It’s impossible to accurately measure THC impairment. Now what?


In a recent appellate case in another state, a DUI defense attorney brought forward some pretty compelling evidence that the usual methods police use to determine whether someone is under the influence simply don’t apply to marijuana. No level of THC, marijuana’s psychoactive compound, has been shown to cause more impairment than someone would experience at a 0.05 blood alcohol level. Moreover, there’s currently no Breathalyzer-style test for THC impairment because no “red line” level for illegal driving has been established.

Florida, like about half of the states and the District of Columbia, has legalized marijuana for at least some purposes. Here, marijuana is allowed for certain medical purposes. Even someone with a medical marijuana card, however, is prohibited from driving under the influence of marijuana — or any drug. But what does it mean to be under the influence?

What is prohibited is impairment, not simply being affected

In Florida, the prosecution has to prove you were actually impaired by the drug in order to convict you of DUID. It’s not enough to prove there was a drug in your system, or that you were merely affected, but not impaired. With cannabis, this is critical because the period of impairment, if any, is caused by THC. THC only causes a “high” for a couple of hours, and this is when the driver would be most impaired. However, THC remains in the bloodstream for far longer than it causes the “high” — often days or weeks. So, a blood test showing some level of THC in your system wouldn’t be enough for a DUID.

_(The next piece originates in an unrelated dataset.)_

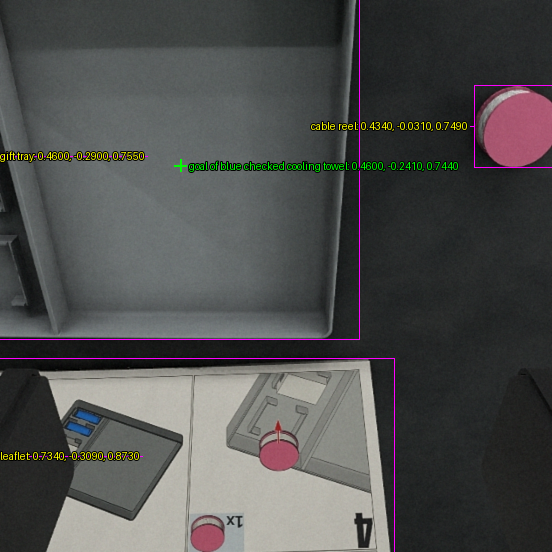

Is law enforcement able to recognize THC intoxication?

Probably not, according to the ABA Journal. Courts in at least three states have already ruled that recognizing impairment by marijuana is not something most police are trained to do. “Unlike alcohol intoxication,” wrote one supreme court, “no … general awareness exists as yet with regard to the signs and symptoms of the condition described as being ‘high’ on marijuana.”

Even drug recognition experts have trouble. DREs offer opinions about whether someone is using drugs and what kind — after an intense, 12-step process that takes at least an hour to complete. Even so, many courts won’t even allow DRE opinions as evidence because they aren’t reliable enough.

State after state is going to have to confront the fact that we don’t have valid, scientific standards for marijuana intoxication and may not have them for a while. Is it fair to subject people to criminal penalties when the proof they’ve done something wrong is of limited value?